Майдан поморщился, как от зубной боли.

— Ваши аналогии неуместны.

— Но нельзя же так… Допустим, Василий Васильевич не идеальный руководитель. Из выступления Вечирко выходит: либерал и зажимщик! Инициатива — и отсутствие линии! А не проще ли сказать — авторитет. Он сам необычайно одаренный архитектор. По его проектам только в нашей республике построены десятки интересных сооружений, общественные здания и жилые дома. Он поддерживает все талантливое. Временами смотришь — вроде бы и традиционно, а трактовка современная. Да, он иногда отступает от общепринятого, смело ищет новое, он враг примитива. Правда и то: не выполнить его поручения или указания не так страшно, как стыдно. Он любит творчество, а не слепое подчинение. И выговоров не выносил, потому что коллектив сам сурово наказывает нарушителей трудовой дисциплины. В этом сила руководства товарища Тищенко.

— А недостатков нет? — спросил Григорий Иванович Корень, заместитель главного инженера, человек в институте сравнительно новый — полгода, как перевелся из Харькова. Спросил будто бы и не категорично, но многозначительно, показалось, что за этим вопросом стоят веские аргументы. О нем говорили как о человеке с перспективой. Передавали, будто при переводе кто-то в министерстве ему обещал быстрое выдвижение. Тищенко почему-то пришли на ум слова Майдана: «Уж очень

ты удачливый, таких не любят…» По кабинету пронесся шумок: кто-то вздохнул, кто-то со значением хмыкнул, кто-то перешептывался с соседом.
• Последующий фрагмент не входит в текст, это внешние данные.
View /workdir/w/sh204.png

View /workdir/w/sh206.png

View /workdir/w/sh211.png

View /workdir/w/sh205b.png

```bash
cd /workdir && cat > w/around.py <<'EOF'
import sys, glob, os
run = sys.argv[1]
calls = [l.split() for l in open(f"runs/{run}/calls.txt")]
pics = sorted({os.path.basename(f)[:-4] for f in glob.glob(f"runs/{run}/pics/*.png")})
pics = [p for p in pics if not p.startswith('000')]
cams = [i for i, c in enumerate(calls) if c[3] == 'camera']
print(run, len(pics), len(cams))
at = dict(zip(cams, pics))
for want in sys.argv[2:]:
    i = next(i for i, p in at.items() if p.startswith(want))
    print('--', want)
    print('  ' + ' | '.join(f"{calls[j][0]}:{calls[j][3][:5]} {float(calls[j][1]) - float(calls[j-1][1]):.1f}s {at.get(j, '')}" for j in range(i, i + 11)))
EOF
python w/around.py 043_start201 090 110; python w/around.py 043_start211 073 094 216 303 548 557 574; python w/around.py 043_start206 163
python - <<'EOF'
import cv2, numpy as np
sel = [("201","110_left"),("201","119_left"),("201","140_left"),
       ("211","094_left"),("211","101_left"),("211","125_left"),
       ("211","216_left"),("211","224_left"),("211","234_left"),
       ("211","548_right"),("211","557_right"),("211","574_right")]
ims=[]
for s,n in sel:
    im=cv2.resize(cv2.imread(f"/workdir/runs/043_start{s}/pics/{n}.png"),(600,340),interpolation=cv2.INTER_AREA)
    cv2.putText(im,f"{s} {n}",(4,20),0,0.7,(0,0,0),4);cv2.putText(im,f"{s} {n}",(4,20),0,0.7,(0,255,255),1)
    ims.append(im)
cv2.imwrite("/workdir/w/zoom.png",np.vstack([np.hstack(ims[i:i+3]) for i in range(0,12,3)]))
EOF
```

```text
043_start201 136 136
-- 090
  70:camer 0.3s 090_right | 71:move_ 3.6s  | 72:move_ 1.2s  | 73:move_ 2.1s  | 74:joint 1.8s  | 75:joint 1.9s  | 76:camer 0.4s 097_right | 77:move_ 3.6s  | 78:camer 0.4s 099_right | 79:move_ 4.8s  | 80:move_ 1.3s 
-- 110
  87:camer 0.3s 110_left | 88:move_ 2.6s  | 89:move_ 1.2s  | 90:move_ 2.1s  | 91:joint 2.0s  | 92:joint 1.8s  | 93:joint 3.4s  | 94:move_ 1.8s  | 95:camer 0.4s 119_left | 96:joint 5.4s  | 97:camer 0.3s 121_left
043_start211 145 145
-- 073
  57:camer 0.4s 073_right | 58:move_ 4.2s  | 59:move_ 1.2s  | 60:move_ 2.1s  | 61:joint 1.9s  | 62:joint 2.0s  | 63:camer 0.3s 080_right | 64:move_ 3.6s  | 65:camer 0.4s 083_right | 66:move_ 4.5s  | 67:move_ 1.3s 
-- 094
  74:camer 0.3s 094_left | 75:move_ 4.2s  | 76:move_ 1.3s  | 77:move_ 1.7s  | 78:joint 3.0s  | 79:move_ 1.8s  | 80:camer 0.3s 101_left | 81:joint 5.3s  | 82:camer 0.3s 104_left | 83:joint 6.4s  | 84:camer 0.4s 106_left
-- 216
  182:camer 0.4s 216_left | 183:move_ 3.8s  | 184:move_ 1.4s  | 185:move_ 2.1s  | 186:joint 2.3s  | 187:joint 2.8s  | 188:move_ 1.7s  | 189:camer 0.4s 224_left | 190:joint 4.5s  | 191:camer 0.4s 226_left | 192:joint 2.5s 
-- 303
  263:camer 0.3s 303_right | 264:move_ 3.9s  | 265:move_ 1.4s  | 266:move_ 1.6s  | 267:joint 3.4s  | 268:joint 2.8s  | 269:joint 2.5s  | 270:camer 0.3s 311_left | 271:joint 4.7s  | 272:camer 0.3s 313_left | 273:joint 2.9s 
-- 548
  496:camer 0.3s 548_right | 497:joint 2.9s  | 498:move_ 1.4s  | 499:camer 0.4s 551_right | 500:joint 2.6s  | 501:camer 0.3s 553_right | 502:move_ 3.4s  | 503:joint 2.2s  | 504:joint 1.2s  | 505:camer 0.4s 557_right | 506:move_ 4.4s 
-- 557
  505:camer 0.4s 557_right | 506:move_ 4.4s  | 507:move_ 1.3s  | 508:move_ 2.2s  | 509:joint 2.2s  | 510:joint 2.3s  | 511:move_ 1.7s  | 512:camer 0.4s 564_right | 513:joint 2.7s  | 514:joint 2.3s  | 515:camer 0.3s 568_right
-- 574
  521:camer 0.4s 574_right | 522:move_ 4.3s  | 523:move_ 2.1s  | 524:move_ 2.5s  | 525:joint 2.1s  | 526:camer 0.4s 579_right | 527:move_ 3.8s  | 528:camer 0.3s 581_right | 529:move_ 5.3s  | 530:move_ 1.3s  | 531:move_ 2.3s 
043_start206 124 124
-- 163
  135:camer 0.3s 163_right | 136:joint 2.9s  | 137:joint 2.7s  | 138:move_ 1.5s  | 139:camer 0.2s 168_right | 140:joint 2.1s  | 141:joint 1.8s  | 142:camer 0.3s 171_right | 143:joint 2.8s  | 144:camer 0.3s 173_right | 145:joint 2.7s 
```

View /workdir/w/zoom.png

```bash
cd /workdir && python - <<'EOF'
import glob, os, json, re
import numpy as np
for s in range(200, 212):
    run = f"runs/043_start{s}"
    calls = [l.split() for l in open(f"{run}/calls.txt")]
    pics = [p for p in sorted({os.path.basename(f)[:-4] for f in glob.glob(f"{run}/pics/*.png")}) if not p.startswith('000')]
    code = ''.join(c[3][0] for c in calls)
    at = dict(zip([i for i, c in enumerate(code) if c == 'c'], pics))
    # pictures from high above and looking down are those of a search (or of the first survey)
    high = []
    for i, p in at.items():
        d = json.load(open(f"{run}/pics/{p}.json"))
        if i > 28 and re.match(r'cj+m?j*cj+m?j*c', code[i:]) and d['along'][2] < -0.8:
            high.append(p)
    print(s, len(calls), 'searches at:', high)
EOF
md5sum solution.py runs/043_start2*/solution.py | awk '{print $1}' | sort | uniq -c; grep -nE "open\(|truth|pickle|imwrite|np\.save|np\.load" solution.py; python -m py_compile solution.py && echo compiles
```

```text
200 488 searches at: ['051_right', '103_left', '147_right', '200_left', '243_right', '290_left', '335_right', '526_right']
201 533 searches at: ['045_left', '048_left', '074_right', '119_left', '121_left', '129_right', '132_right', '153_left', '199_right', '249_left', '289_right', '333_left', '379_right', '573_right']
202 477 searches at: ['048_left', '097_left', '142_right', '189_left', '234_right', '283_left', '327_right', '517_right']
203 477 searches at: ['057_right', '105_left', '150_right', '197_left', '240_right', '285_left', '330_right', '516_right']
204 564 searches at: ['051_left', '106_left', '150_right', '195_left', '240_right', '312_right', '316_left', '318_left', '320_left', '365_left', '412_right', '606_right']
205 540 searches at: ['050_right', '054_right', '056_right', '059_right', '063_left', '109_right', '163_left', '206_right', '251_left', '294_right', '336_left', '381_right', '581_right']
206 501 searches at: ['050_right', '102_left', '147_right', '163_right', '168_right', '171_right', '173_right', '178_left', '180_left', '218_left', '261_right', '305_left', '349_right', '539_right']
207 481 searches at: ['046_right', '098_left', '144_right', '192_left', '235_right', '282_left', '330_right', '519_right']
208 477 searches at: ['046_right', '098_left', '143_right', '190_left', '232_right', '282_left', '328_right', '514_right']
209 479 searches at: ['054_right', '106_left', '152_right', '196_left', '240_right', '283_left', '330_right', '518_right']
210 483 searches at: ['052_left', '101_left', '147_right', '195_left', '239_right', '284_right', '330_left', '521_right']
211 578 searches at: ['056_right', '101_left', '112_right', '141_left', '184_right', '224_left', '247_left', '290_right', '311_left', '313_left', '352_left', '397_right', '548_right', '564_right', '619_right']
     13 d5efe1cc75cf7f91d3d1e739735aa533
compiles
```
Майдан шевельнул пересохшими губами.

— Давайте послушаем, что скажет Тищенко.

Василия Васильевича ударила под сердце крутая волна, и захотелось, чтобы сразу все кончилось, ему сделалось неловко за тех, кто сидел молча и своим молчанием как бы осуждал его, ощутил обиду, злость и недовольство собой.

— Я сказал все. Я честно служу людям, служу партии.

— А может, ты бы… кое-что признал? — Майдан чуть было не добавил: для порядка. — Или ты считаешь, что не имеешь ошибок? Расскажи, как собираешься работать в будущем.

Майдан хотел убить сразу двух зайцев: спасти Тищенко и «выдержать линию», которую, казалось ему, выдержать было необходимо. Конечно, можно всколыхнуть, расшевелить это молчаливое море… Но он видел, что слишком уж много тут сидит опытных молчунов, они рта не раскроют, хоть заседай до самого утра. Большей частью это порядочные люди, они и молчат, потому что порядочные. Кое-кто из них знает об Ирше то, что знает и он, Майдан, и это сбивает их с толку. Заседание шло к концу, и Майдан чувствовал, что приходит конец и его терпению и выдержке. Невольно отметил, что прежде и того и другого было значительно больше. Когда-то он мог и отважиться на что-то и сорваться, сломать воздвигнутые в душе преграды. Почти все самые крутые перепады в его жизни связаны с Тищенко. Почему-то именно с ним, какая-то ирония судьбы или что-то в этом роде. А возможно, именно потому, что Тищенко такой… одержимый до безрассудства. Не за это ли и любил его Майдан, любил… и осуждал. Уже в первый год тот наломал изрядно дров. Да еще и бросал снизу вверх поленья в одного из тогдашних руководителей. И тот нажал… Сказал, чтобы Майдан дал бой Тищенко на собрании. И Майдан написал выступление. Отдал на перепечатку. А перед самым началом собрания разорвал с остервенением. В клочки. Было трудно, но выстоял. Тогда он был способен на подобное. «Старые люди подозрительны по причине своей недоверчивости, а недоверчивы по причине своей опытности. Они на своем горьком опыте испытали и знают, как трудно приобрести и как легко потерять… Так старость прокладывает дорогу робости, ибо страх есть своего рода охлаждение. Они не поддаются надеждам благодаря своей опытности, так как большинство житейских дел дурно и по большей части оканчивается плохо». Откуда это? Похоже, из Аристотеля, когда-то увлекался. Но тогда эти строки не воспринимались всерьез. А вот сейчас всплыли, как из глубокого колодца. Что их вызвало?.. Кажется, он прослушал что-то из выступления Тищенко…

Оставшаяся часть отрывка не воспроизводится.